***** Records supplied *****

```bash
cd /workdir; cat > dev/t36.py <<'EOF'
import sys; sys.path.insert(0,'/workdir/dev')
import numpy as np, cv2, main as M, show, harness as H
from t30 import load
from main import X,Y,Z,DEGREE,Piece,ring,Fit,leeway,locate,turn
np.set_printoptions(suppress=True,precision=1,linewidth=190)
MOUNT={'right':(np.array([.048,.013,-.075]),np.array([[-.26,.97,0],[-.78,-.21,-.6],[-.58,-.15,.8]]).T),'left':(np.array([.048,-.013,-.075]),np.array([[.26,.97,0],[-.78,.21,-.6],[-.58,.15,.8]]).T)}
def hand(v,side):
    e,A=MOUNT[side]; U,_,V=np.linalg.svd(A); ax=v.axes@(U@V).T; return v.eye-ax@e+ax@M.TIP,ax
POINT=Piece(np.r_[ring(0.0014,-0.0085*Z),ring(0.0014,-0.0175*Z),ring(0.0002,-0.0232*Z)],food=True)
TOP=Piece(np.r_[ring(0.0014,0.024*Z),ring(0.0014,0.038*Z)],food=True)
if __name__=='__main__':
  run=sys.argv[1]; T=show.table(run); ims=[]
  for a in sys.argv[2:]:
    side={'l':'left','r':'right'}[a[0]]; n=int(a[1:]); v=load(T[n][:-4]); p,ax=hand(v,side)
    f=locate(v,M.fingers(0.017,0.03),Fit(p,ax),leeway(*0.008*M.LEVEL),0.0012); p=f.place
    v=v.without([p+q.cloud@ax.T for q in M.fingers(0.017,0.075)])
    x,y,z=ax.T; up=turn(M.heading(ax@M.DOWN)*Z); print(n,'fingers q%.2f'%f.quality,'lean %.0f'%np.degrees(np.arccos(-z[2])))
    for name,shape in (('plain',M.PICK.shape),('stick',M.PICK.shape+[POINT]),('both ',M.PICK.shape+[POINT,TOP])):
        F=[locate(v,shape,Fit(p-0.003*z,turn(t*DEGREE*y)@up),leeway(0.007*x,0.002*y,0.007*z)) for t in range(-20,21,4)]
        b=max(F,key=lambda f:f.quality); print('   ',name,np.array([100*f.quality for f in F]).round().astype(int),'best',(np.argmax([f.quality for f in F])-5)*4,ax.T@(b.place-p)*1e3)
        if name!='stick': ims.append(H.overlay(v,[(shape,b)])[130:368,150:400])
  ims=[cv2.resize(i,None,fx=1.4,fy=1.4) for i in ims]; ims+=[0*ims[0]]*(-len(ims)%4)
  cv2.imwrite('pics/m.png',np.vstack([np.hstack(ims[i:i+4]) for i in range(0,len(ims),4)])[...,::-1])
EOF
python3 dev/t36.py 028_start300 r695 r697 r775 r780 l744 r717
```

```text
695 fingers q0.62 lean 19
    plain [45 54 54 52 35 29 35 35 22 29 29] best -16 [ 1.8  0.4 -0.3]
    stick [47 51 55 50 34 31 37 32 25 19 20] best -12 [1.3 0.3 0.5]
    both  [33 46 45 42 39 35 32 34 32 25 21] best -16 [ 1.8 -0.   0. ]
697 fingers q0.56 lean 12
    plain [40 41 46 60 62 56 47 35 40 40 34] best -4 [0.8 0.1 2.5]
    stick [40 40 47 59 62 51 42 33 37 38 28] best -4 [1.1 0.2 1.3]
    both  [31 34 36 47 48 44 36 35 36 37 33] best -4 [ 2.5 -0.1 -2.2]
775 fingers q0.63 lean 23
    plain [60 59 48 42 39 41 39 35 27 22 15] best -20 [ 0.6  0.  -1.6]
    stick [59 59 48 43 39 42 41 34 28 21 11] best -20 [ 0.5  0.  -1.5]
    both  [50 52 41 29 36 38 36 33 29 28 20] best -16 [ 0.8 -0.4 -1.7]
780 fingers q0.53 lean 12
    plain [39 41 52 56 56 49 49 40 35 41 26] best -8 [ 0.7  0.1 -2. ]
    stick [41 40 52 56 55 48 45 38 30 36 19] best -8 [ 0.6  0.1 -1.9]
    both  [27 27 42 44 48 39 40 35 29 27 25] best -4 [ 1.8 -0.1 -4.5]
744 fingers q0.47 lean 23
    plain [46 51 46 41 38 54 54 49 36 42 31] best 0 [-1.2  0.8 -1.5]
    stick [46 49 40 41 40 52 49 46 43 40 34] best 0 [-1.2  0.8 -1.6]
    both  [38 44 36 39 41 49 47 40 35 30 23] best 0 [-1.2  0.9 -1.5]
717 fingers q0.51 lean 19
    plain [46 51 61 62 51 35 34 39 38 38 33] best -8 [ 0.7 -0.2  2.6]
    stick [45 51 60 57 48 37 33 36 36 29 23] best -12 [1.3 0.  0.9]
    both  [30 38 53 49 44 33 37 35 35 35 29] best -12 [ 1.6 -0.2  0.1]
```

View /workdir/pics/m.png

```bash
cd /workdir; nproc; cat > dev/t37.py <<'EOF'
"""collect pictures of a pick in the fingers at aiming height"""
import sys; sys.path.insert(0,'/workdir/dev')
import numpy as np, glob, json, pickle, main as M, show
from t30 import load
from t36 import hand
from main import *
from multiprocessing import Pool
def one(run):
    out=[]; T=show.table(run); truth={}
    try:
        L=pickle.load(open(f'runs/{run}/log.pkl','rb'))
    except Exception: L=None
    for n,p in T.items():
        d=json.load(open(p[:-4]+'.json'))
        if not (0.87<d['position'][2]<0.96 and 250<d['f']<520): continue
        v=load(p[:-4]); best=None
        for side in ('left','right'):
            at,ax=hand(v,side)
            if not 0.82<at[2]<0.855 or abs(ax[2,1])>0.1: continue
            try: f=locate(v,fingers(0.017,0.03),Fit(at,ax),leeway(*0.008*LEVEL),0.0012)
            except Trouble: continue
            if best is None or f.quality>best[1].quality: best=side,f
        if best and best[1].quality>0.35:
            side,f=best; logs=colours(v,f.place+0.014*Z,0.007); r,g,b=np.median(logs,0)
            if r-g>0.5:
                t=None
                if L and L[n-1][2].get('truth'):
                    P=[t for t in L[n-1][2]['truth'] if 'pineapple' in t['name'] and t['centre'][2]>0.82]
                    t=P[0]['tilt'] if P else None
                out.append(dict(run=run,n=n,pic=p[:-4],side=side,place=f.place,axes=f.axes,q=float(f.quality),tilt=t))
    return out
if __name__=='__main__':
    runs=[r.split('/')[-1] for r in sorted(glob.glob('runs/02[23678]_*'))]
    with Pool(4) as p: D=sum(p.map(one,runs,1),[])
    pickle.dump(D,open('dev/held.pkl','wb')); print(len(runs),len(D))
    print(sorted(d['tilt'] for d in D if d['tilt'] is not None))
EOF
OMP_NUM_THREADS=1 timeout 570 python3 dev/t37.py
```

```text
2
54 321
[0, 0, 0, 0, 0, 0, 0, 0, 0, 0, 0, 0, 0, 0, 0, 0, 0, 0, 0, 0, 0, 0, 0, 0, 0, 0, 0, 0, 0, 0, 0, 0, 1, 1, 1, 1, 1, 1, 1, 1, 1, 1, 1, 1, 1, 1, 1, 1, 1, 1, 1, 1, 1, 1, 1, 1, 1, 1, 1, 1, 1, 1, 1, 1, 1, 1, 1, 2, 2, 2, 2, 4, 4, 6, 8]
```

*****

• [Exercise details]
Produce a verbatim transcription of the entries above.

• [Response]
```bash
cd /workdir; cat > dev/t36.py <<'EOF'
import sys; sys.path.insert(0,'/workdir/dev')
import numpy as np, cv2, main as M, show, harness as H
from t30 import load
from main import X,Y,Z,DEGREE,Piece,ring,Fit,leeway,locate,turn
np.set_printoptions(suppress=True,precision=1,linewidth=190)
MOUNT={'right':(np.array([.048,.013,-.075]),np.array([[-.26,.97,0],[-.78,-.21,-.6],[-.58,-.15,.8]]).T),'left':(np.array([.048,-.013,-.075]),np.array([[.26,.97,0],[-.78,.21,-.6],[-.58,.15,.8]]).T)}
def hand(v,side):
    e,A=MOUNT[side]; U,_,V=np.linalg.svd(A); ax=v.axes@(U@V).T; return v.eye-ax@e+ax@M.TIP,ax
POINT=Piece(np.r_[ring(0.0014,-0.0085*Z),ring(0.0014,-0.0175*Z),ring(0.0002,-0.0232*Z)],food=True)
TOP=Piece(np.r_[ring(0.0014,0.024*Z),ring(0.0014,0.038*Z)],food=True)
if __name__=='__main__':
  run=sys.argv[1]; T=show.table(run); ims=[]
  for a in sys.argv[2:]:
    side={'l':'left','r':'right'}[a[0]]; n=int(a[1:]); v=load(T[n][:-4]); p,ax=hand(v,side)
    f=locate(v,M.fingers(0.017,0.03),Fit(p,ax),leeway(*0.008*M.LEVEL),0.0012); p=f.place
    v=v.without([p+q.cloud@ax.T for q in M.fingers(0.017,0.075)])
    x,y,z=ax.T; up=turn(M.heading(ax@M.DOWN)*Z); print(n,'fingers q%.2f'%f.quality,'lean %.0f'%np.degrees(np.arccos(-z[2])))
    for name,shape in (('plain',M.PICK.shape),('stick',M.PICK.shape+[POINT]),('both ',M.PICK.shape+[POINT,TOP])):
        F=[locate(v,shape,Fit(p-0.003*z,turn(t*DEGREE*y)@up),leeway(0.007*x,0.002*y,0.007*z)) for t in range(-20,21,4)]
        b=max(F,key=lambda f:f.quality); print('   ',name,np.array([100*f.quality for f in F]).round().astype(int),'best',(np.argmax([f.quality for f in F])-5)*4,ax.T@(b.place-p)*1e3)
        if name!='stick': ims.append(H.overlay(v,[(shape,b)])[130:368,150:400])
  ims=[cv2.resize(i,None,fx=1.4,fy=1.4) for i in ims]; ims+=[0*ims[0]]*(-len(ims)%4)
  cv2.imwrite('pics/m.png',np.vstack([np.hstack(ims[i:i+4]) for i in range(0,len(ims),4)])[...,::-1])
EOF
python3 dev/t36.py 028_start300 r695 r697 r775 r780 l744 r717
```

```text
695 fingers q0.62 lean 19
    plain [45 54 54 52 35 29 35 35 22 29 29] best -16 [ 1.8  0.4 -0.3]
    stick [47 51 55 50 34 31 37 32 25 19 20] best -12 [1.3 0.3 0.5]
    both  [33 46 45 42 39 35 32 34 32 25 21] best -16 [ 1.8 -0.   0. ]
697 fingers q0.56 lean 12
    plain [40 41 46 60 62 56 47 35 40 40 34] best -4 [0.8 0.1 2.5]
    stick [40 40 47 59 62 51 42 33 37 38 28] best -4 [1.1 0.2 1.3]
    both  [31 34 36 47 48 44 36 35 36 37 33] best -4 [ 2.5 -0.1 -2.2]
775 fingers q0.63 lean 23
    plain [60 59 48 42 39 41 39 35 27 22 15] best -20 [ 0.6  0.  -1.6]
    stick [59 59 48 43 39 42 41 34 28 21 11] best -20 [ 0.5  0.  -1.5]
    both  [50 52 41 29 36 38 36 33 29 28 20] best -16 [ 0.8 -0.4 -1.7]
780 fingers q0.53 lean 12
    plain [39 41 52 56 56 49 49 40 35 41 26] best -8 [ 0.7  0.1 -2. ]
    stick [41 40 52 56 55 48 45 38 30 36 19] best -8 [ 0.6  0.1 -1.9]
    both  [27 27 42 44 48 39 40 35 29 27 25] best -4 [ 1.8 -0.1 -4.5]
744 fingers q0.47 lean 23
    plain [46 51 46 41 38 54 54 49 36 42 31] best 0 [-1.2  0.8 -1.5]
    stick [46 49 40 41 40 52 49 46 43 40 34] best 0 [-1.2  0.8 -1.6]
    both  [38 44 36 39 41 49 47 40 35 30 23] best 0 [-1.2  0.9 -1.5]
717 fingers q0.51 lean 19
    plain [46 51 61 62 51 35 34 39 38 38 33] best -8 [ 0.7 -0.2  2.6]
    stick [45 51 60 57 48 37 33 36 36 29 23] best -12 [1.3 0.  0.9]
    both  [30 38 53 49 44 33 37 35 35 35 29] best -12 [ 1.6 -0.2  0.1]
```

View /workdir/pics/m.png

```bash
cd /workdir; nproc; cat > dev/t37.py <<'EOF'
"""collect pictures of a pick in the fingers at aiming height"""
import sys; sys.path.insert(0,'/workdir/dev')
import numpy as np, glob, json, pickle, main as M, show
from t30 import load
from t36 import hand
from main import *
from multiprocessing import Pool
def one(run):
    out=[]; T=show.table(run); truth={}
    try:
        L=pickle.load(open(f'runs/{run}/log.pkl','rb'))
    except Exception: L=None
    for n,p in T.items():
        d=json.load(open(p[:-4]+'.json'))
        if not (0.87<d['position'][2]<0.96 and 250<d['f']<520): continue
        v=load(p[:-4]); best=None
        for side in ('left','right'):
            at,ax=hand(v,side)
            if not 0.82<at[2]<0.855 or abs(ax[2,1])>0.1: continue
            try: f=locate(v,fingers(0.017,0.03),Fit(at,ax),leeway(*0.008*LEVEL),0.0012)
            except Trouble: continue
            if best is None or f.quality>best[1].quality: best=side,f
        if best and best[1].quality>0.35:
            side,f=best; logs=colours(v,f.place+0.014*Z,0.007); r,g,b=np.median(logs,0)
            if r-g>0.5:
                t=None
                if L and L[n-1][2].get('truth'):
                    P=[t for t in L[n-1][2]['truth'] if 'pineapple' in t['name'] and t['centre'][2]>0.82]
                    t=P[0]['tilt'] if P else None
                out.append(dict(run=run,n=n,pic=p[:-4],side=side,place=f.place,axes=f.axes,q=float(f.quality),tilt=t))
    return out
if __name__=='__main__':
    runs=[r.split('/')[-1] for r in sorted(glob.glob('runs/02[23678]_*'))]
    with Pool(4) as p: D=sum(p.map(one,runs,1),[])
    pickle.dump(D,open('dev/held.pkl','wb')); print(len(runs),len(D))
    print(sorted(d['tilt'] for d in D if d['tilt'] is not None))
EOF
OMP_NUM_THREADS=1 timeout 570 python3 dev/t37.py
```

```text
2
54 321
[0, 0, 0, 0, 0, 0, 0, 0, 0, 0, 0, 0, 0, 0, 0, 0, 0, 0, 0, 0, 0, 0, 0, 0, 0, 0, 0, 0, 0, 0, 0, 0, 1, 1, 1, 1, 1, 1, 1, 1, 1, 1, 1, 1, 1, 1, 1, 1, 1, 1, 1, 1, 1, 1, 1, 1, 1, 1, 1, 1, 1, 1, 1, 1, 1, 1, 1, 2, 2, 2, 2, 4, 4, 6, 8]
```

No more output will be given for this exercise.